Global airline industry can possibly claw its way back to profit in 2023 as the continued easing of Covid-19-related restrictions by governments is releasing demand pent up over the last two years when countries had shut their borders.
The head of the world’s biggest airline trade body – IATA recently said in Doha the recovery in passenger traffic was accelerating and that on average, the industry could now return to pre-pandemic figures in 2023, a year earlier than its previous forecast.
International Air Transport Association Director General Willie Walsh noted overall passenger traffic was picking up faster than expected despite the war in Ukraine and continued restrictions in major aviation market China.
“We are seeing very strong bookings. Certainly all the airline CEOs that I am talking to are seeing not just good demand for year-end travel but they continue to see demand as they looked through the year,” he said.
“Airlines are resilient.

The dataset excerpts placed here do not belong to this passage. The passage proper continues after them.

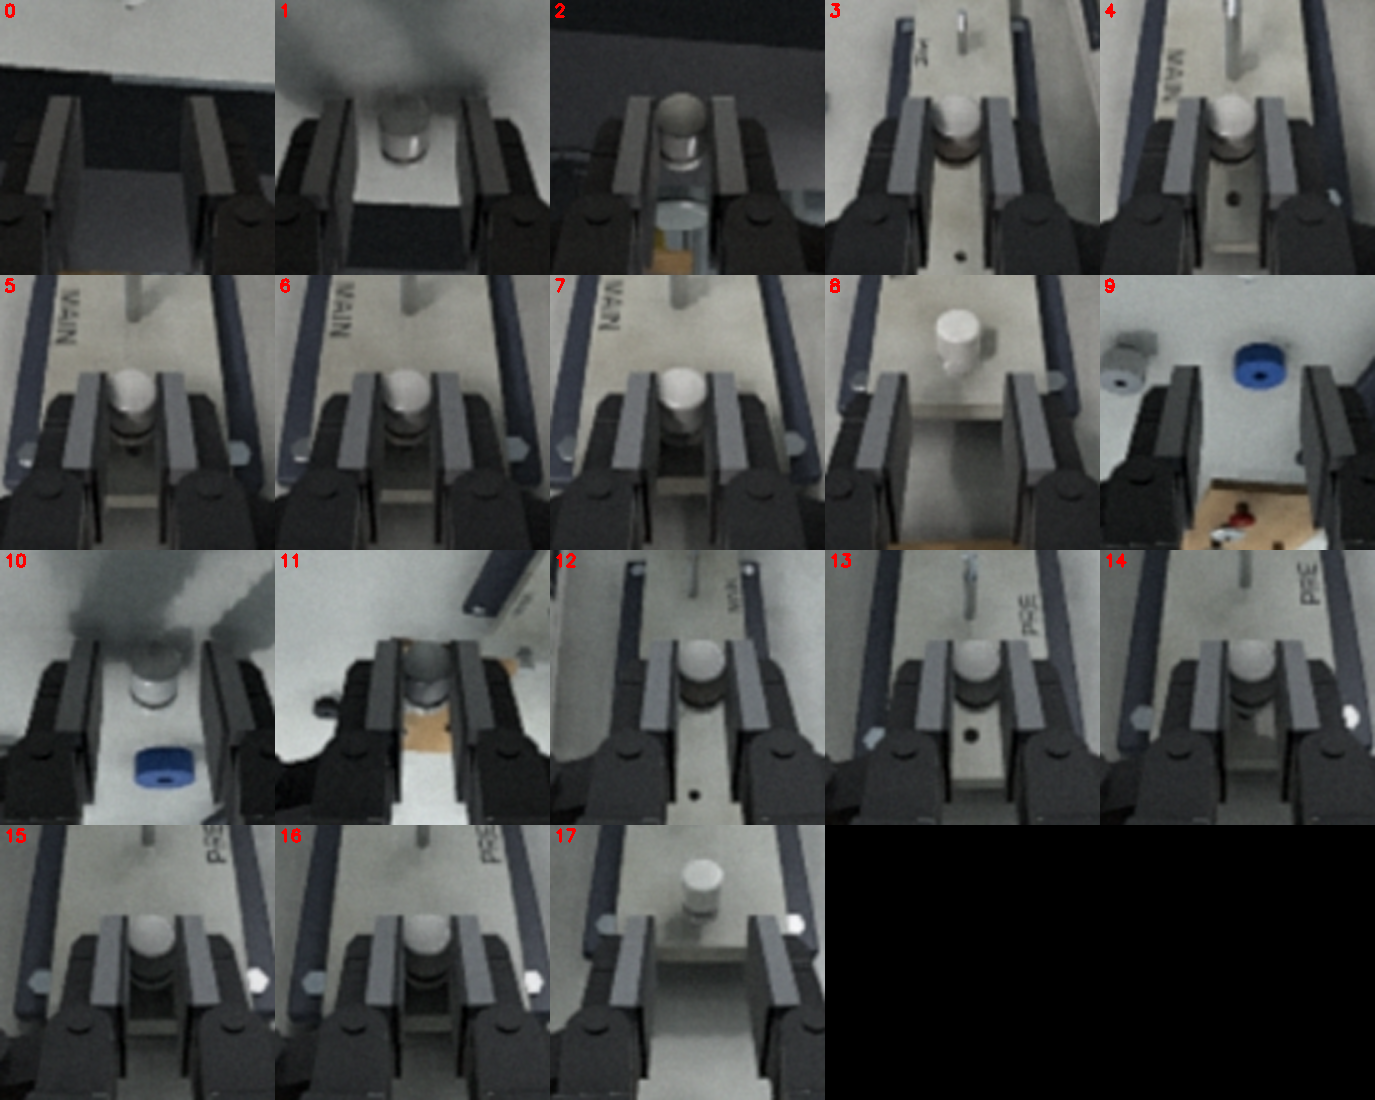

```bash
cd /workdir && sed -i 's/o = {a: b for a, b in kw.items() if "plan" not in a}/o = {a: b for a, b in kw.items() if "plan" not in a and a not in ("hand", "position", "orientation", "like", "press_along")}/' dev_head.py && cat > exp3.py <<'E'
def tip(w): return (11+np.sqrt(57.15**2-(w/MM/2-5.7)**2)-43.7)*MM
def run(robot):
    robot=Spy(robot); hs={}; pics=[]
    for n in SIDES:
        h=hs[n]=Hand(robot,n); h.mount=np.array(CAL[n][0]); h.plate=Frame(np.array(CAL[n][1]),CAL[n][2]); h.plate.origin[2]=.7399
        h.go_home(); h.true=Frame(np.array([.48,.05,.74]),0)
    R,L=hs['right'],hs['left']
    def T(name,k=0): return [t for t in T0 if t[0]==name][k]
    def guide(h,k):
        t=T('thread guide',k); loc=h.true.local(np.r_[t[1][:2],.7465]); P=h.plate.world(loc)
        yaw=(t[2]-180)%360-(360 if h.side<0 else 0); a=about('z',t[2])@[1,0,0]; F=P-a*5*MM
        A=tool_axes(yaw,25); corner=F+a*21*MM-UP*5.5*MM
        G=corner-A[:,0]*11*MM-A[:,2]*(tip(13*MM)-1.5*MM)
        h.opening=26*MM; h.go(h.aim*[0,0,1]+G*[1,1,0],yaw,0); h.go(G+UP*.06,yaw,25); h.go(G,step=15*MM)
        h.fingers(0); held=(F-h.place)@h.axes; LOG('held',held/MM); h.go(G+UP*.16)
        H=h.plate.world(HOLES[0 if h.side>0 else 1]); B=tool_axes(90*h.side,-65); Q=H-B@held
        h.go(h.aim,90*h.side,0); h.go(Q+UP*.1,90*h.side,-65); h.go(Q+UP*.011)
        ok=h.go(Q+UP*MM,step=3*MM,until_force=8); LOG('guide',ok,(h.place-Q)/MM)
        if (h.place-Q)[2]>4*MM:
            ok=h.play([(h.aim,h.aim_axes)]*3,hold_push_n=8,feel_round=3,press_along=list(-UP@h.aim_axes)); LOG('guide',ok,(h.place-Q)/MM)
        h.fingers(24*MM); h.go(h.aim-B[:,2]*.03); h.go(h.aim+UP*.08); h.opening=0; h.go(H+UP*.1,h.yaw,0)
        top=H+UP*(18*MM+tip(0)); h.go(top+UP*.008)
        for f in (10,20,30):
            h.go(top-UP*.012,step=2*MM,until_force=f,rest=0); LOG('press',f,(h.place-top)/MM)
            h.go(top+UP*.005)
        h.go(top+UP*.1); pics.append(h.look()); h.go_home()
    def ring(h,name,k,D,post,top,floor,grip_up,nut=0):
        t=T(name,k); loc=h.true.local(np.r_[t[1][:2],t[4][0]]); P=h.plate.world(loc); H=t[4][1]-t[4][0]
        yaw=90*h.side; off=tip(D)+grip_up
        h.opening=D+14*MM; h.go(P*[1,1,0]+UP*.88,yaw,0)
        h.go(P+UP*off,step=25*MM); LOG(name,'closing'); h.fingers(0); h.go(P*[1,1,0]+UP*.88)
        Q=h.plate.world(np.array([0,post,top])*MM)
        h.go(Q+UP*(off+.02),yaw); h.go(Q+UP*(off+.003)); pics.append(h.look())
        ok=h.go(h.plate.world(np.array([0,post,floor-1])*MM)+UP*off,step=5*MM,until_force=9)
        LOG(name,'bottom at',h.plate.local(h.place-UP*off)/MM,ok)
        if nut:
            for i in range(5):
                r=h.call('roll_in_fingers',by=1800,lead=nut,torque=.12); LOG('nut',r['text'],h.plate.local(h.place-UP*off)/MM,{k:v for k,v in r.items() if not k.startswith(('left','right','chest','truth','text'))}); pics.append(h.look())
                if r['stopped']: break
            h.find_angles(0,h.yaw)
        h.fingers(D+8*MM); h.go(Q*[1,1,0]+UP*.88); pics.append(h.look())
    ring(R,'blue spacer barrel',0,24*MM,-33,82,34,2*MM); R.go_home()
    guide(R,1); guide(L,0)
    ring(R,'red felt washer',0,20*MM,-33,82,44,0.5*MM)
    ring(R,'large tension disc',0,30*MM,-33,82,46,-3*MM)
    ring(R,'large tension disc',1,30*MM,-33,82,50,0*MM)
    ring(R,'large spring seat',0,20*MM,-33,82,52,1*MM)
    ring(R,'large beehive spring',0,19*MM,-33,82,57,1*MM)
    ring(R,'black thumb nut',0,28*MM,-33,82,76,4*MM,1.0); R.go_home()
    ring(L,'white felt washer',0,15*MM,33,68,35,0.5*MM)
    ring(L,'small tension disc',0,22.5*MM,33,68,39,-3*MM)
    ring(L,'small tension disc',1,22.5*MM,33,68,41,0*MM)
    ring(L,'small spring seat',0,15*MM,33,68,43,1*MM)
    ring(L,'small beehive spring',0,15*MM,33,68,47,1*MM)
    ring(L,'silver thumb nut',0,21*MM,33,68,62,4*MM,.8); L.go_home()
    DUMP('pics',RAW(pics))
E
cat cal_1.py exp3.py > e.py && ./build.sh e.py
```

People are flying in ever greater numbers. And cargo is performing well against a backdrop of growing economic uncertainty.
“Losses will be cut to $9.7bn this year and profitability is on the horizon for 2023. It is a time for optimism, even if there are still challenges on costs, particularly fuel, and some lingering restrictions in a few key markets,” Walsh noted.
Data reveal revenues are rising as Covid-19 restrictions ease and people return to travel. The challenge for 2022 is to keep costs under control.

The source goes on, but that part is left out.